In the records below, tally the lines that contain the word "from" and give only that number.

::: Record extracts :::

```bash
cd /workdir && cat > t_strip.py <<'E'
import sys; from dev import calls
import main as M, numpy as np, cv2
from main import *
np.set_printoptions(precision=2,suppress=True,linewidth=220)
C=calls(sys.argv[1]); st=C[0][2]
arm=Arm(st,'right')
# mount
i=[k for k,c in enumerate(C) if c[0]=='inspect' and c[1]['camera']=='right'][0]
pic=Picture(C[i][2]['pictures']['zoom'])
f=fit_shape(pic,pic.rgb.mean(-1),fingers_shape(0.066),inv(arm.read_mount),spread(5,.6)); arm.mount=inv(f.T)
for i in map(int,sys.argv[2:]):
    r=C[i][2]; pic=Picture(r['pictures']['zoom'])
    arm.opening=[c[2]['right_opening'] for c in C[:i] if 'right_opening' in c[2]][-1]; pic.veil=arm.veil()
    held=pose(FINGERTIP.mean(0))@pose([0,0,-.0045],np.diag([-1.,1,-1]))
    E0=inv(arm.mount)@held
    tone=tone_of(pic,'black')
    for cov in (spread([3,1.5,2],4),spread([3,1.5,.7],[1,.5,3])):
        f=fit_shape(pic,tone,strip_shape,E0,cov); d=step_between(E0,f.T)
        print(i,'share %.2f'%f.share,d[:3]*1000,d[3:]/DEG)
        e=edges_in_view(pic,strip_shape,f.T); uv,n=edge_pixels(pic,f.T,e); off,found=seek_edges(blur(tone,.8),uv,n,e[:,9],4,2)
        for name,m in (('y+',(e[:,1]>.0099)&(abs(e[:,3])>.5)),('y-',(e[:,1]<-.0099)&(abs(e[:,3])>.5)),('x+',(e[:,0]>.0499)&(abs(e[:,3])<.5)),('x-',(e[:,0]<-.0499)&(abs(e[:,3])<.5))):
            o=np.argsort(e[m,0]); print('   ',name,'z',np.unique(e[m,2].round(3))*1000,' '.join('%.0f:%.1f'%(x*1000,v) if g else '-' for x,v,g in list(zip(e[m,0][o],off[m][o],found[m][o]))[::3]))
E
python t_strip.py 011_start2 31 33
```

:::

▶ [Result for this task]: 2